In 1875, Devoy and John Boyle O’Reilly organise the escape of six Fenians from Fremantle Prison in Western Australia aboard the ship Catalpa. Devoy returns to Ireland in 1879 to inspect Fenian centres and meets Charles Kickham, John O’Leary, and Michael Davitt en route in Paris. He convinces Davitt and Charles Stewart Parnell to co-operate in the “New Departure” during the growing Land War.
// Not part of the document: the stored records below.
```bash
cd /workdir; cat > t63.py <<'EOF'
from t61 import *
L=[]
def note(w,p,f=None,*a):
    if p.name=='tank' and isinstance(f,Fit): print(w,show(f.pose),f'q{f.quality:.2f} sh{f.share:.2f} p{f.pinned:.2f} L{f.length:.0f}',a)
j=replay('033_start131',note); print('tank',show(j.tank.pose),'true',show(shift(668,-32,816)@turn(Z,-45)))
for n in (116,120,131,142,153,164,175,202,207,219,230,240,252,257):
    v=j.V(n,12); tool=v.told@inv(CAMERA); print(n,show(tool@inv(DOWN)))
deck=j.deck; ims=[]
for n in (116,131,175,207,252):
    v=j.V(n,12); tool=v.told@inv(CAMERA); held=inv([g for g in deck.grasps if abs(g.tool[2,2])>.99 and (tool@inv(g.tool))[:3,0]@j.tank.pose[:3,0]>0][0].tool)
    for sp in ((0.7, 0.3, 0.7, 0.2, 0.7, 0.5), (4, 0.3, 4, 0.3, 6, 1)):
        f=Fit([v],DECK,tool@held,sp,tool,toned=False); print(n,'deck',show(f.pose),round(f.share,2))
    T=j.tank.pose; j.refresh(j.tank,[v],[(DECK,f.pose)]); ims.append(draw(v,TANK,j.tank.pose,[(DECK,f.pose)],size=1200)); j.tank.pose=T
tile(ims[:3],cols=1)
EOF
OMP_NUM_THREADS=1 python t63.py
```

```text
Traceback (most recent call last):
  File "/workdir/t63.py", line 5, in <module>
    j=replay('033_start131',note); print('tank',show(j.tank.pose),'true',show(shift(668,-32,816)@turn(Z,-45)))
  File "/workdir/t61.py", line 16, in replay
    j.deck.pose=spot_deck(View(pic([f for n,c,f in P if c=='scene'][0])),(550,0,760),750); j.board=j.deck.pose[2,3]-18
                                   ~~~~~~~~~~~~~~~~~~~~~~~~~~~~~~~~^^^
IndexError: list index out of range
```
Devoy’s fundraising efforts and work to sway Irish Americans to physical force nationalism makes possible the Easter Rising in 1916. In 1914, Patrick Pearse visits the elderly Devoy in America, and later the same year Roger Casement works with Devoy in raising money for guns to arm the Irish Volunteers. Though he is skeptical of the endeavor, he finances and supports Casement’s expedition to Germany to enlist German aid in the struggle to free Ireland from English rule. Also, before and during World War I, Devoy is also identified closely with the Ghadar Party, and is accepted to have played a major role in supporting Indian Nationalists, as well as playing a key role in the Hindu-German Conspiracy which leads to the trial that is the longest and most expensive trial in the United States at the time.

In 1916 Devoy plays an important role in the formation of the Clan-dominated Friends of Irish Freedom, a propaganda organization whose membership totals 275,000 at one point. The Friends fail in their efforts to defeat Woodrow Wilson for the presidency in 1916. Fearful of accusations of disloyalty for their cooperation with Germans and opposition to the United States’ entering the war on the side of Great Britain, the Friends significantly lower their profile after April 1917. Sinn Féin‘s election victories and the British government’s intentions to conscript in Ireland in April 1917 help to revitalize the Friends.

With the end of the war, Devoy plays a key role in the Friends’ advocacy for not the United States’ recognition of the Irish Republic but, in keeping with President Wilson’s war aims, self-determination for Ireland. The latter does not guarantee recognition of the Republic as declared in 1916 and reaffirmed in popular election in 1918. American-Irish republicans challenge the Friends’ refusal to campaign for American recognition of the Irish Republic. Not surprisingly, Devoy and the Friends’ Daniel F. Cohalan become the key players in a trans-Atlantic dispute with de facto Irish president Éamon de Valera, touring the United States in 1919 and 1920 in hopes of gaining U.S. recognition of the Republic and American funds. Believing that the Americans should follow Irish policy, de Valera forms the American Association for the Recognition of the Irish Republic in 1920 with help from the Philadelphia Clan na Gael.

Devoy returns to Ireland and in 1919 addresses Dáil Éireann. He later supports the Anglo-Irish Treaty of 1921. Devoy is editor of the Gaelic American from 1903 until his death in Atlantic City on September 29, 1928. His body is returned to Ireland and buried in Glasnevin Cemetery. A large memorial to him stands on the road between his native Kill and Johnstown.